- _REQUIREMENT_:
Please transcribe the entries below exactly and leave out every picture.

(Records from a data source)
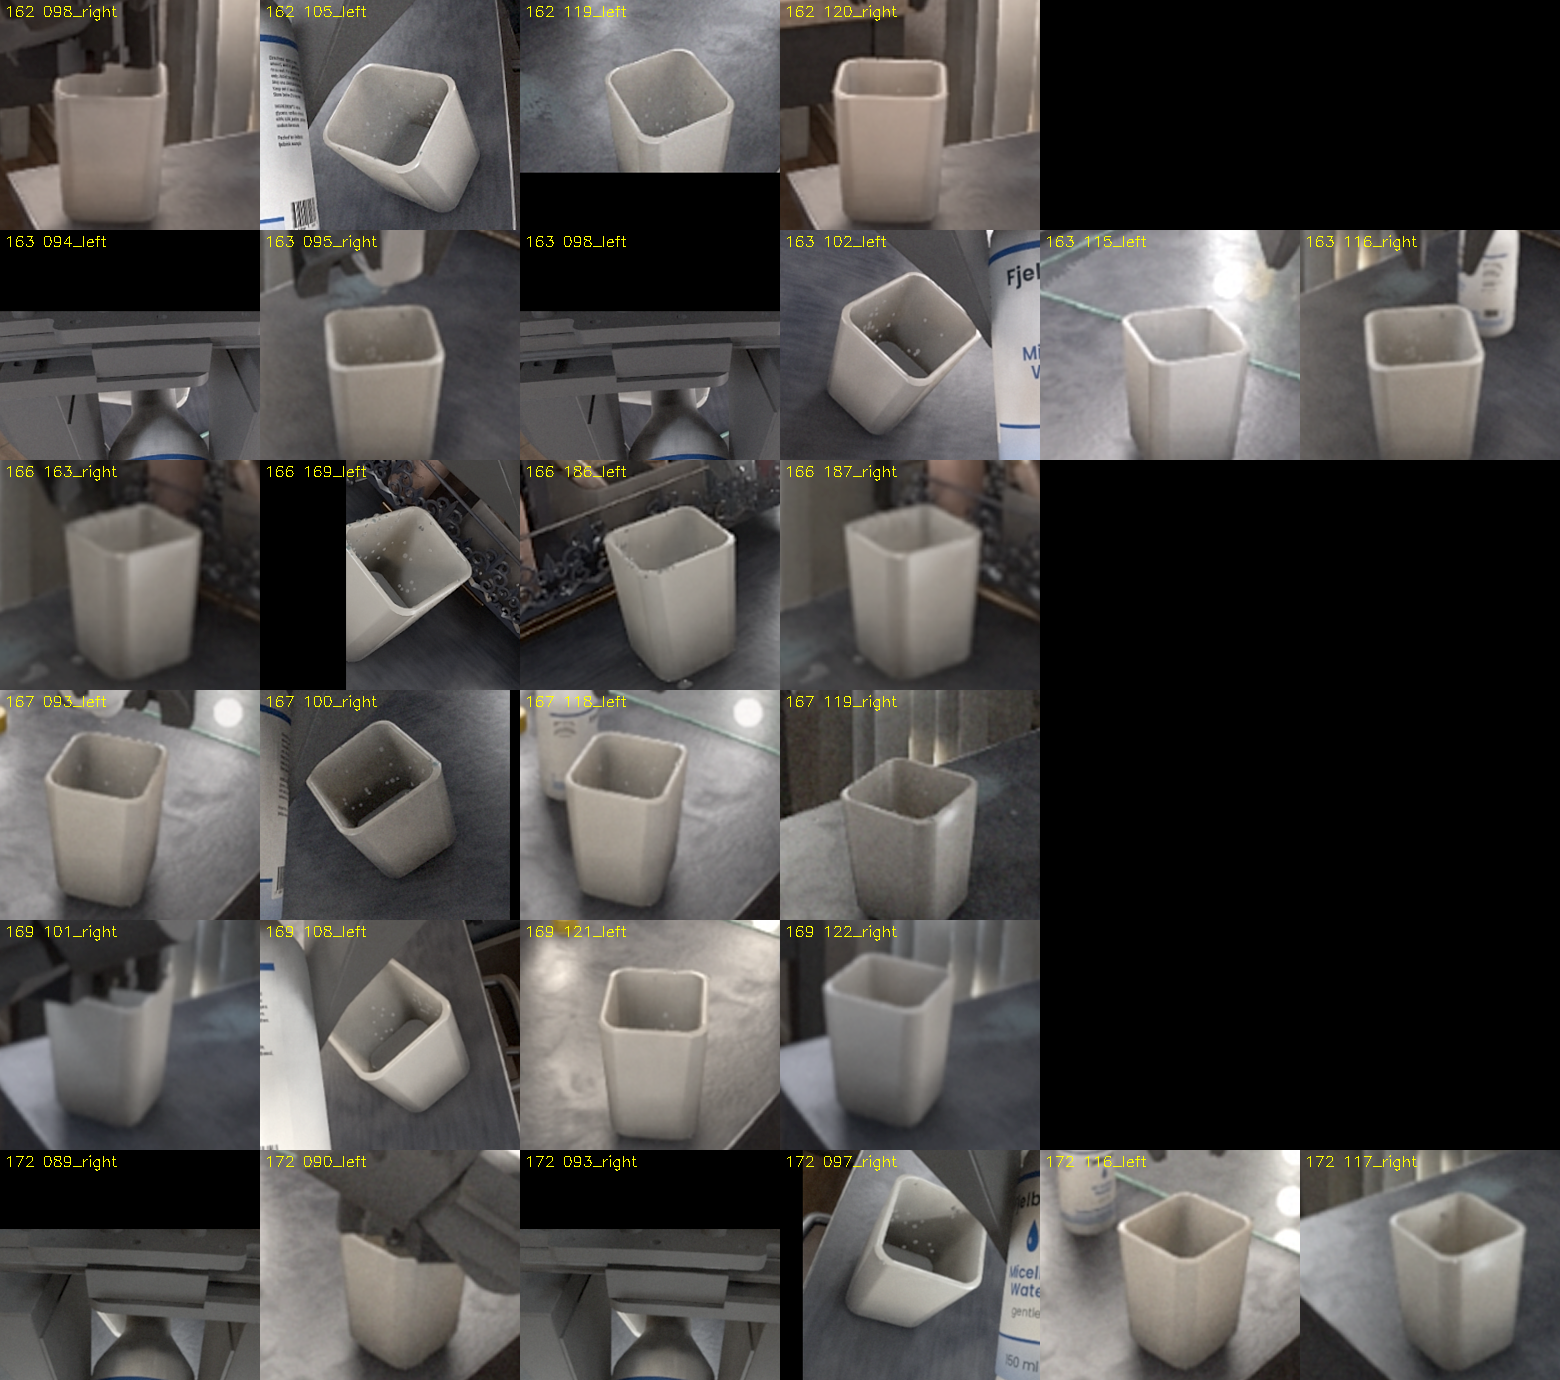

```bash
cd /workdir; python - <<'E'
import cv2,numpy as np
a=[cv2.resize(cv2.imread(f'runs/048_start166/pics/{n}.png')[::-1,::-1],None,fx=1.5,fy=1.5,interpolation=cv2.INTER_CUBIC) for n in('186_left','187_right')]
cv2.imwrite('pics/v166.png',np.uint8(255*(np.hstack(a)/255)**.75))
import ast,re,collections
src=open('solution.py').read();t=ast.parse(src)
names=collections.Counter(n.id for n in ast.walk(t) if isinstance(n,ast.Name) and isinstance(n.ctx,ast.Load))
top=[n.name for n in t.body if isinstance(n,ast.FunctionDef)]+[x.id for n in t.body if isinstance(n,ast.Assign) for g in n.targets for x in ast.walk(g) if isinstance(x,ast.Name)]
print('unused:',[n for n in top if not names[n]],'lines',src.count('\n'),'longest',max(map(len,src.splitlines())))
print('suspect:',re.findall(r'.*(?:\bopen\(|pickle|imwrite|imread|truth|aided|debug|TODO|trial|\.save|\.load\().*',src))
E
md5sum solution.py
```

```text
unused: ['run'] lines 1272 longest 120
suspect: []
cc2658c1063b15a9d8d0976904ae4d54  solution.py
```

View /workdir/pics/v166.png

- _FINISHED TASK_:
```bash
cd /workdir; python - <<'E'
import cv2,numpy as np
a=[cv2.resize(cv2.imread(f'runs/048_start166/pics/{n}.png')[::-1,::-1],None,fx=1.5,fy=1.5,interpolation=cv2.INTER_CUBIC) for n in('186_left','187_right')]
cv2.imwrite('pics/v166.png',np.uint8(255*(np.hstack(a)/255)**.75))
import ast,re,collections
src=open('solution.py').read();t=ast.parse(src)
names=collections.Counter(n.id for n in ast.walk(t) if isinstance(n,ast.Name) and isinstance(n.ctx,ast.Load))
top=[n.name for n in t.body if isinstance(n,ast.FunctionDef)]+[x.id for n in t.body if isinstance(n,ast.Assign) for g in n.targets for x in ast.walk(g) if isinstance(x,ast.Name)]
print('unused:',[n for n in top if not names[n]],'lines',src.count('\n'),'longest',max(map(len,src.splitlines())))
print('suspect:',re.findall(r'.*(?:\bopen\(|pickle|imwrite|imread|truth|aided|debug|TODO|trial|\.save|\.load\().*',src))
E
md5sum solution.py
```

```text
unused: ['run'] lines 1272 longest 120
suspect: []
cc2658c1063b15a9d8d0976904ae4d54  solution.py
```

View /workdir/pics/v166.png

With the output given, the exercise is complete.